Bananera Noboa Representative Spoke about the IRS Gloss
Today, Fernando Alarcon, legal representative of Exportadora Bananera Noboa, gave a press conference in which he clarified the origin of the costs that the IRS is charging to the exporting company. According to the IRS, Bananera Noboa should cancel 90 million dollars for a gloss of the fiscal year 2005.
Alarcon explained the IRS has made a transfer pricing adjustment using the information from the US Department of Agriculture as database. According to that information each banana crate would cost a dollar.
“To establish the transfer pricing adjustment the IRS decided to compare the banana crate CIF value set for the arrival to a foreign port with the FOB value that is the one that Bananera Noboa uses to sell the fruit, but they used the database of the U.S. Department of Agriculture,” he said.

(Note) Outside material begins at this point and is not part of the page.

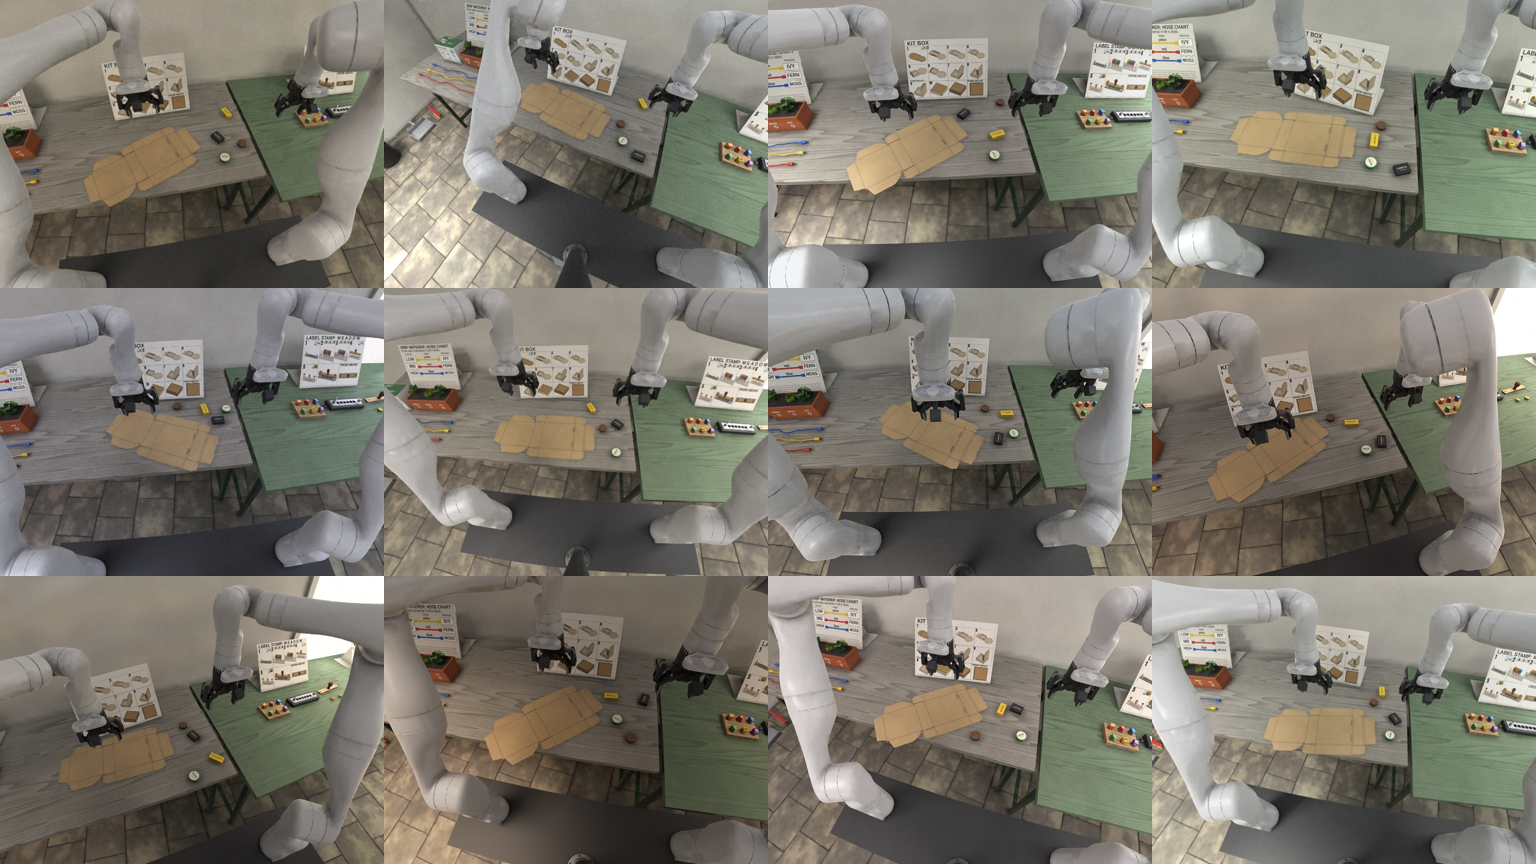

However, the wholesale market price (Terminal Market), as it appears in the database of the US Department of Agriculture, includes the prices for yellow fruit. Exportadora Bananera Noboa SA exports green fruit not yellow.
“In the price of the yellow fruit there are included the extra following costs more than those of the CIF: boat landing, fruit shipment to the truck that takes it from the port to the ripening rooms, the cost of the ripening rooms, the cost of transportation of the fruit from the ripening rooms to the supermarkets, the costs existing in the banana marketing chain, but that was not taken into account by the IRS and they should do it if they want to reach the CIF or FOB values in order to avoid applying a price from the wholesale market. That is why this is not comparable or applicable,” he said.
Besides that Alarcon said the SRI charged Bananera Noboa un unreal freight cost (one dollar per crate) which is well below to what is actually used in the market.
Legal agent of Bananera asked the IRS to take into account the recently exposed arguments in the appeal that was presented by the company in May 2010.